Saatler geç vakitlere doğru ilerlerken hala odasından çıkmamış olan Changbin herkesi meraklandırıyordu fakat kimse yanına gitmek için cesaretlenmemişti. Daha doğrusu Jisung bu konuşmayı oğluyla tamamen yapayalnızken yapmak istiyordu, Hyunjin'in kalbi kırıktı ve Seungmin herkesin uyumasını bekliyordu. Chan ise... Onun hiçbir şeyden haberi yoktu. Elindeki legolarla kendine araba yapmaya çalışıyordu. Her ne kadar yaptığı şeyler arabaya benzemese de eğleniyormuş gibiydi.
Sonunda Hyunjin Chan'ın uyku saatini bahane ederek kalktı ve eşi de onu yalnız bırakmamayı tercih etti. Seungmin ise içeride biraz daha oyalandıktan sonra derin bir nefes verdi ve artık kendi odasına dönüşen o odaya girdi.
Yeğeni arkası dönük bir şekilde başına kadar yorganını çekmiş yatıyordu. İçten içe onun uyumadığını biliyordu Seungmin. Birlikte olan gece konuşmaları onların uyku saatlerini bir kaç saat ileriye itmişti. Yine de formaliteden sordu. "Changbin... Uyuyor musun?"

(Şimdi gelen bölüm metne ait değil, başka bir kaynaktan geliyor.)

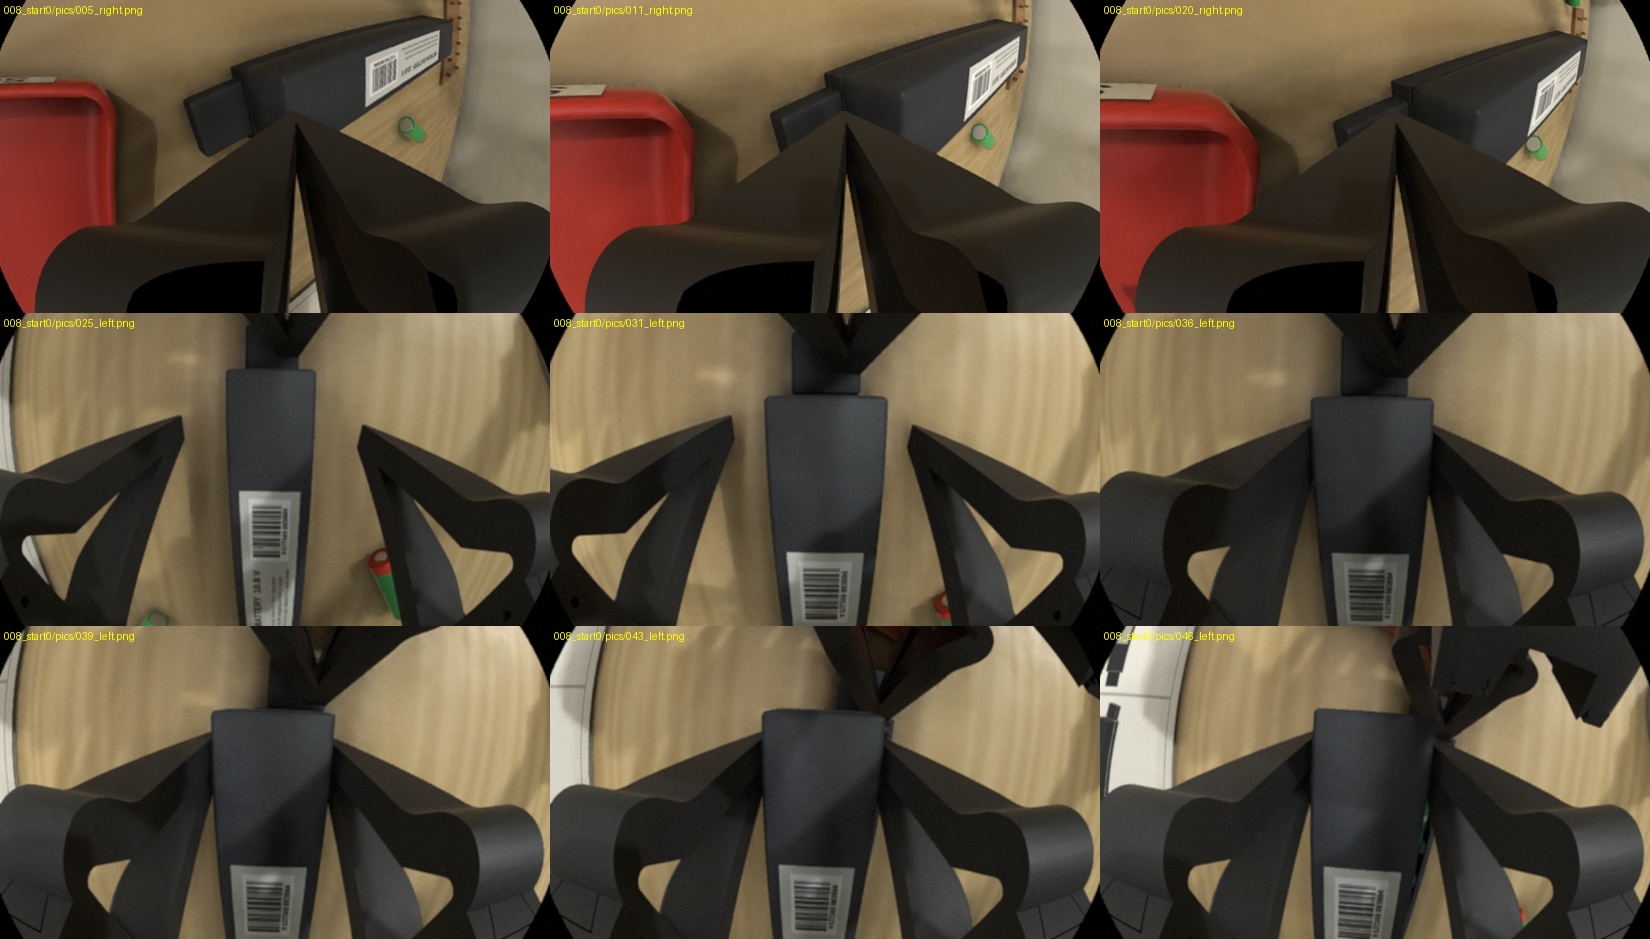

Hiç hareket etmeden "Hm hm." Diye mırıldandı Changbin. İçten içe bu zamanı bekliyordu aslında. Amcası onu fark etmeden sinirlendirmişti. Sadece biraz naz yapıyordu o kadar.
"Dejavu oldum sanki." Diye mırıldandı Seungmin. Bu ona ilk gece konuşmalarını hatırlatmıştı. Yan bir şekilde güldü ve yeğeninin yatağına oturdu. "Kalk hadi, konuşalım biraz."
Daha fazla dönebilecekmiş gibi kıpırdandı Changbin. "Konuşmak istemiyorum."
Bunun üzerine Seungmin gözlerini devirip elini yeğeninin saçlarına daldırırken "Kaçmak o olayın çözülmesini sağlamıyor maalesef." Dedi naif bir sesle.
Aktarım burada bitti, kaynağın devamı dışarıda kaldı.